Она покачала головой, и длинный хвост, которым в их последнюю ночь она ласкала его, доводя до экстаза, перекинулся через ее плечо.
— Я могу простить тебя, но уже не могу вернуться к тому, что было между нами. — Ее голос дрогнул при этих словах. — Во-первых, когда я раскрылась перед тобой, ты предал меня. Во-вторых, ты все равно уедешь.
Реджина замолчала, а он, чувствуя свою вину, не решался нарушить возникшую паузу.
— Я принимаю твои извинения, Дезмонд. Но я возвращаюсь в Сан-Франциско.
Ее взгляд и тон, которым это было сказано, подтверждали, что она не шутит и не собирается менять свои намерения. Она вынырнула из-под его руки и пошла к выходу.
— Реджина, постой! — позвал он.
Она обернулась. На ее лице отразились все ее переживания, но уже через секунду оно превратилось в холодную маску. Дезмонд не поддался на этот обман, потому что успел увидеть спрятанные под маской чувства.
— Я слушаю.
— Если тебя не уволят, ты останешься? Ведь тебе здесь нравится.
Она не ответила.
— Молчание — знак согласия, — сказал он, а затем произнес слова, прозвучавшие как обещание: — Если ты останешься, я буду с тобой и перестану мотаться по свету.

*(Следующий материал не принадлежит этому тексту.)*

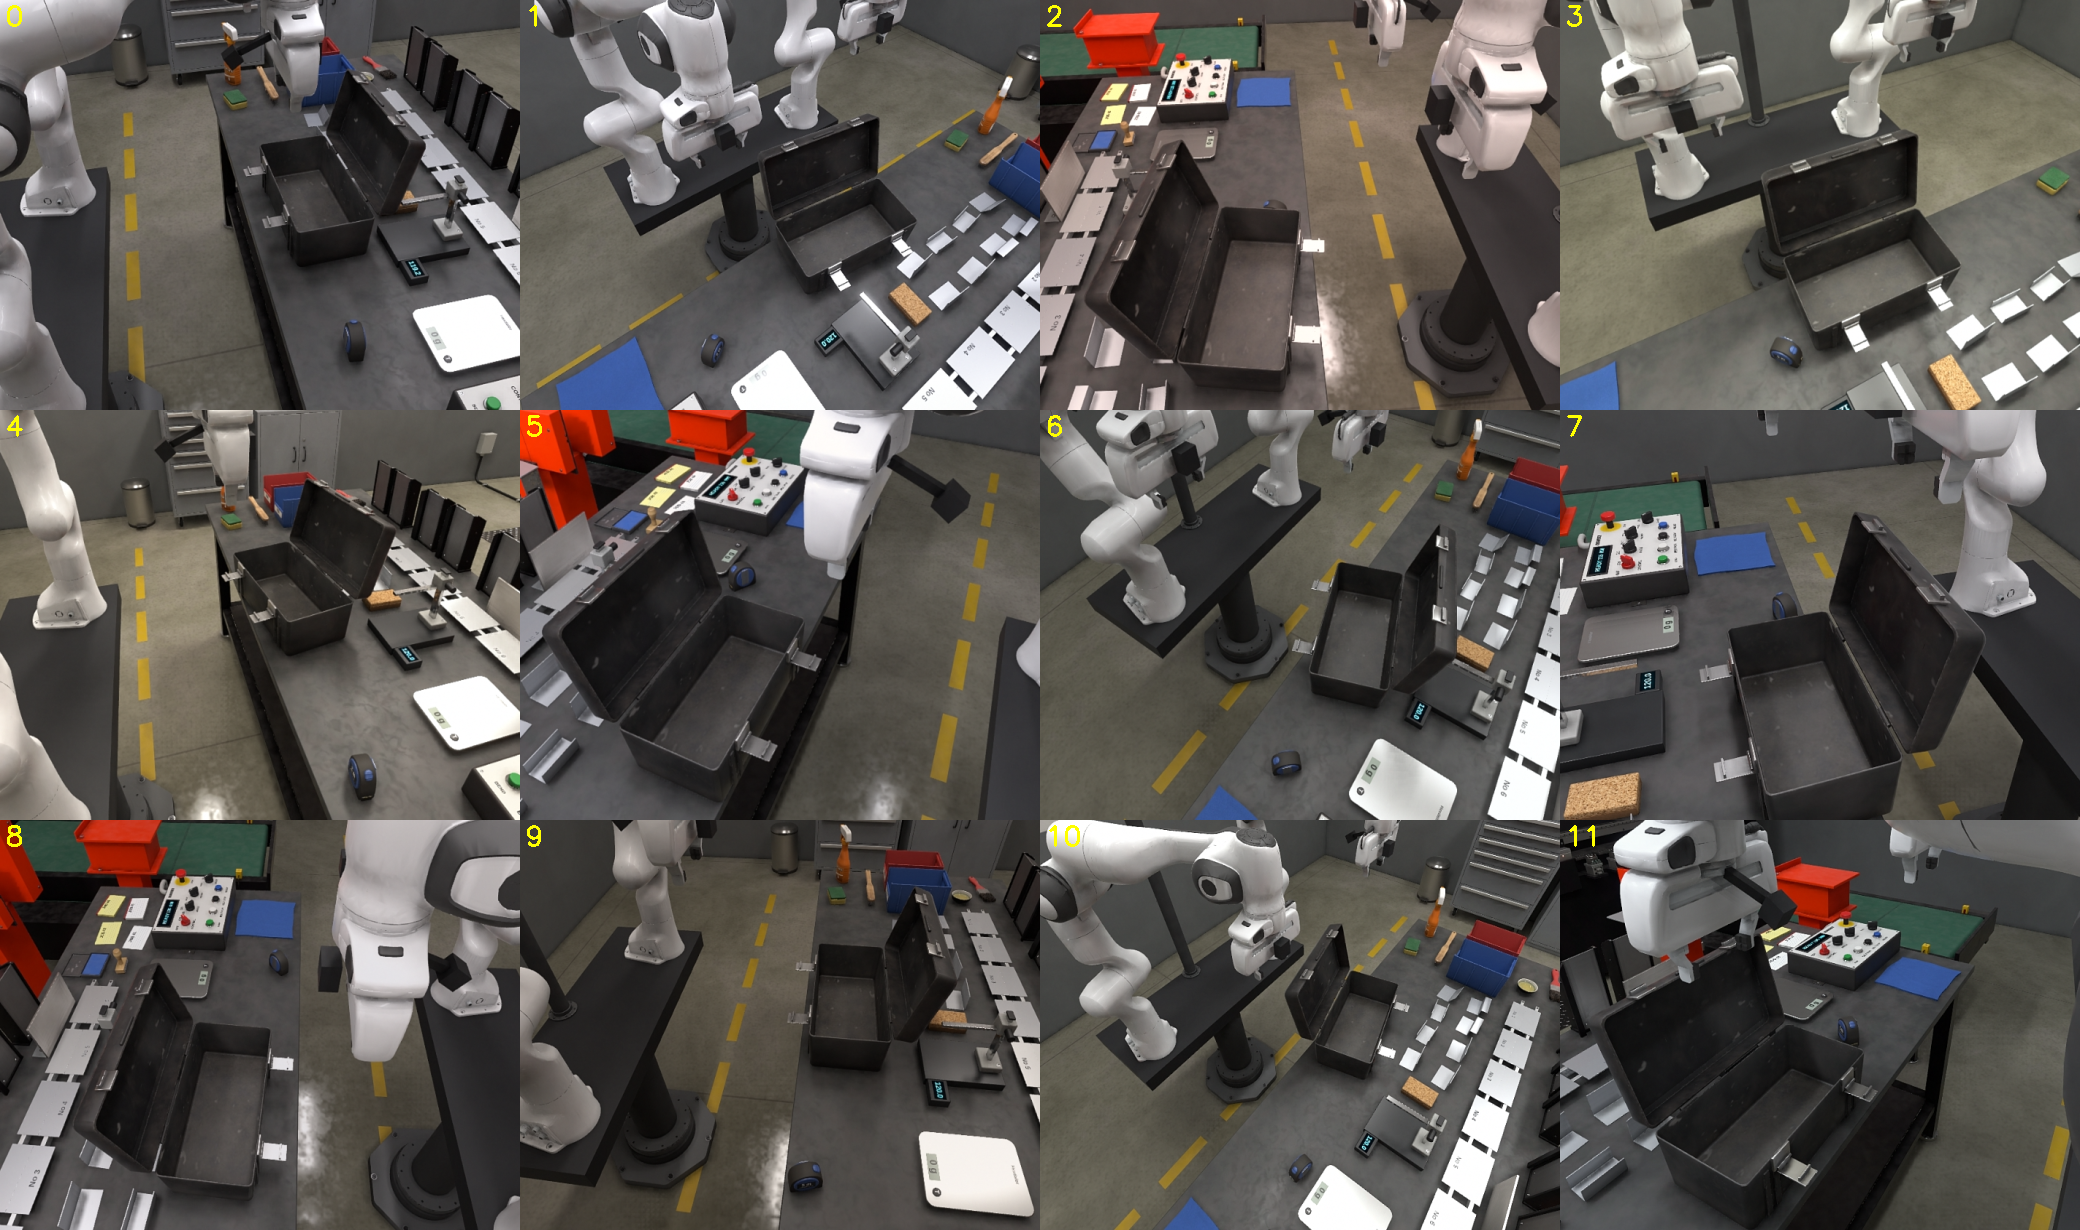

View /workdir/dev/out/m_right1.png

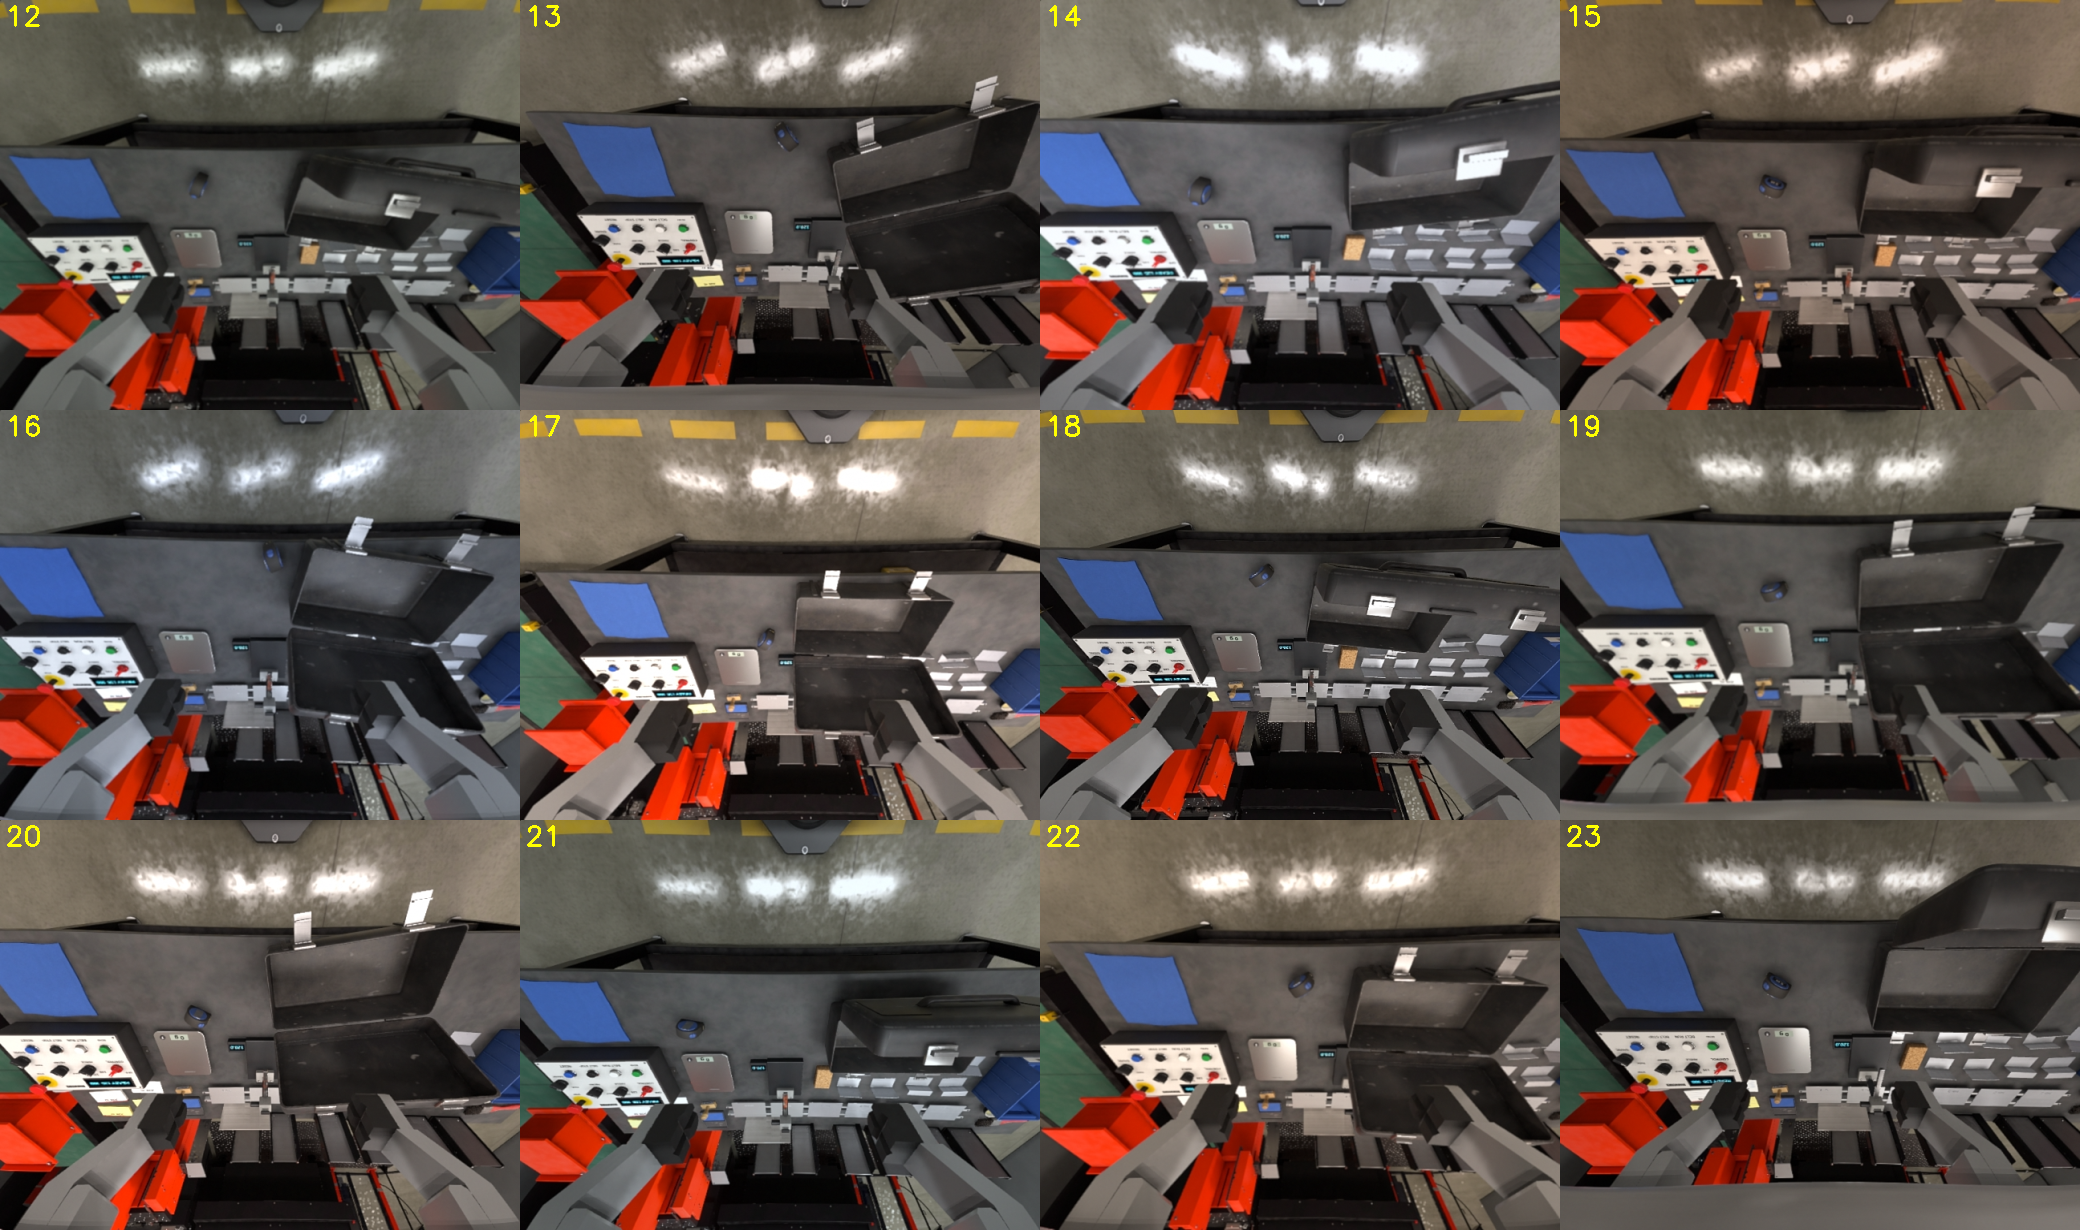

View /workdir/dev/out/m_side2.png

Дезмонд понял, что настало время пустить корни, вернуться в семью и начать оседлую жизнь.
— Нет, не перестанешь. Тебе либо здесь надоест, либо возникнет какая-нибудь сложная ситуация, и ты улизнешь. Как это было всегда.
Говоря это, Реджина не смотрела ему в глаза, поэтому у него появилась надежда, что она сама не верит своим словам. Интуиция ему подсказывала, что в глубине души она доверяет ему больше, чем показывает. Он поймал ее взгляд и улыбнулся.
— Единственный способ убедиться в этом — никуда не уезжать.
— Дай мне рекомендации, Дезмонд. Пожалуйста!
С этими словами она повернулась и ушла. Дезмонд тряхнул головой и прислонился спиной к холодной стене. Как же он мог так опростоволоситься? Каким глупцом он был, рассчитывая без осложнений положить конец отношениям с Реджиной!
После того, как он потерял родителей, он ото всех держался на расстоянии, надеясь, что больше никогда не придется пережить чувство утраты. И вот это чувство снова нахлынуло на него из-за разрыва с Реджиной и ее предстоящего отъезда. Прийти в себя после такой потери будет едва ли возможно. Не поможет и бегство на край света.
Лучше вообще не допускать такого развития событий.